Despite these limitations, this study demonstrated the significant effect of long-term tramadol medication for older adults with posttraumatic osteoarthritis for pain control on the increase of new hip fractures requiring surgery. This is the first cohort study to focus on the association between long-term tramadol use and hip fracture among older adults with posttraumatic osteoarthritis, and the power of the association is highly likely to be sufficient because of the representative sample of 2 million people from a nationwide research database and the long follow-up period.

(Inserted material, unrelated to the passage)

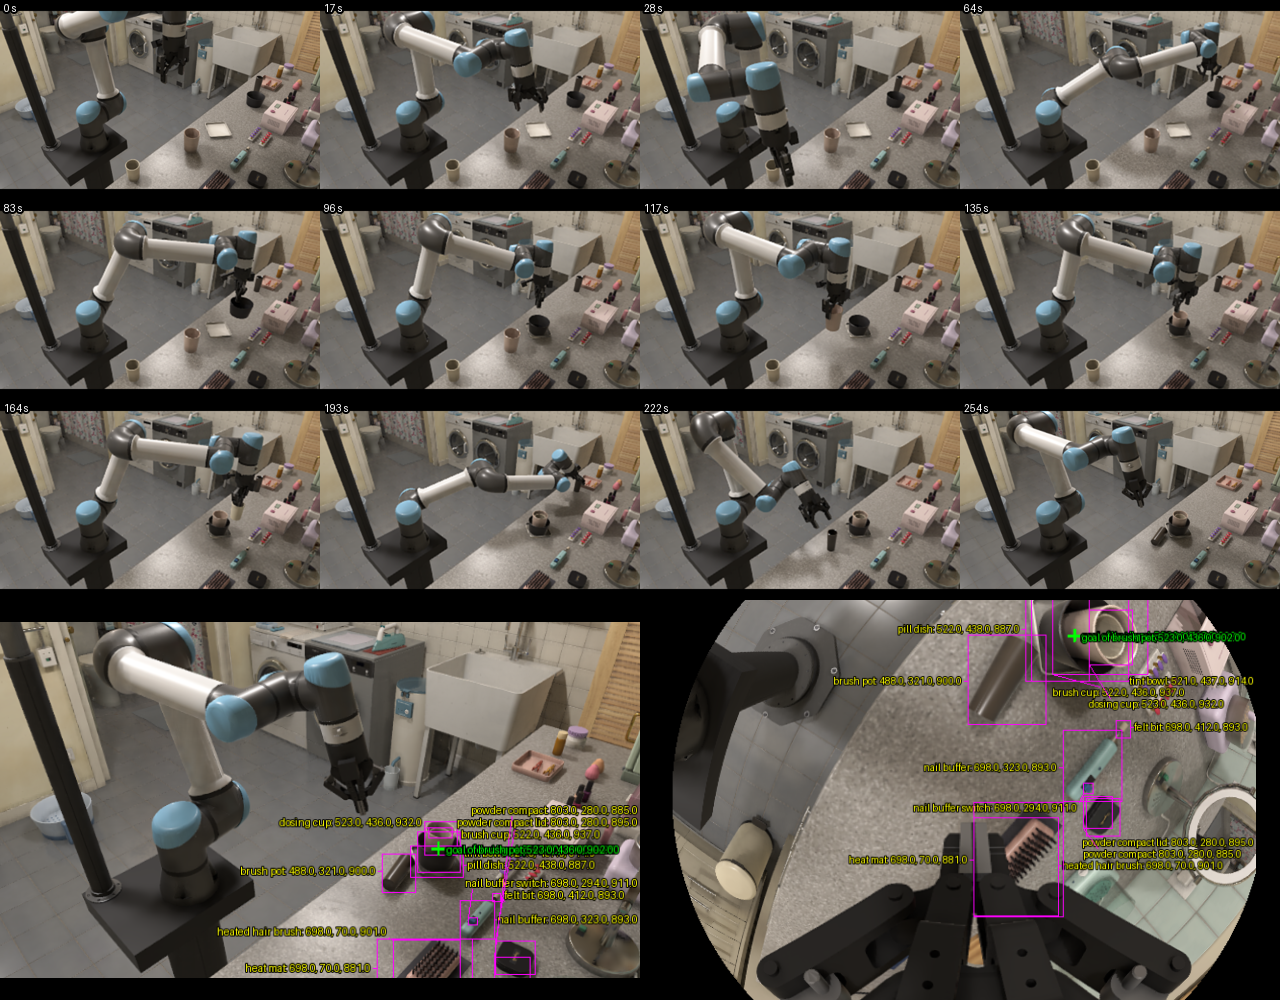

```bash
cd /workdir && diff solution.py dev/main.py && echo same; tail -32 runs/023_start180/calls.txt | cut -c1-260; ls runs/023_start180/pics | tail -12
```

For patients at a high risk of hip fracture, those aged more than 60 years (especially those aged 60–70 years), and those who are male, tramadol for long-term continuous use should only be prescribed with caution. Personalized and customized pain control for every patient with posttraumatic osteoarthritis is our goal for providing the most benefit and minimizing the adverse effects of medical treatment. For patients who have a high risk of serotonin syndrome, respiratory inhibition, or hip fracture but who still need to adequately control their pain from posttraumatic osteoarthritis, physicians may adjust their dose and frequency of tramadol or combine it with other kinds of analgesics. If the patients with a high risk of adverse effects still need tramadol as effective pain control medication, physicians or nurses should inform them frequently of the relative risks and adjust medication doses based on their health conditions during their hospital visits. Future interventional and comparative designs of research may apply to evaluate the most personalized dosages of tramadol for non-cancerous major limb joint pain for every individual patient, so that the patient can get best relief of pain and the least side effects from effective analgesics such as tramadol.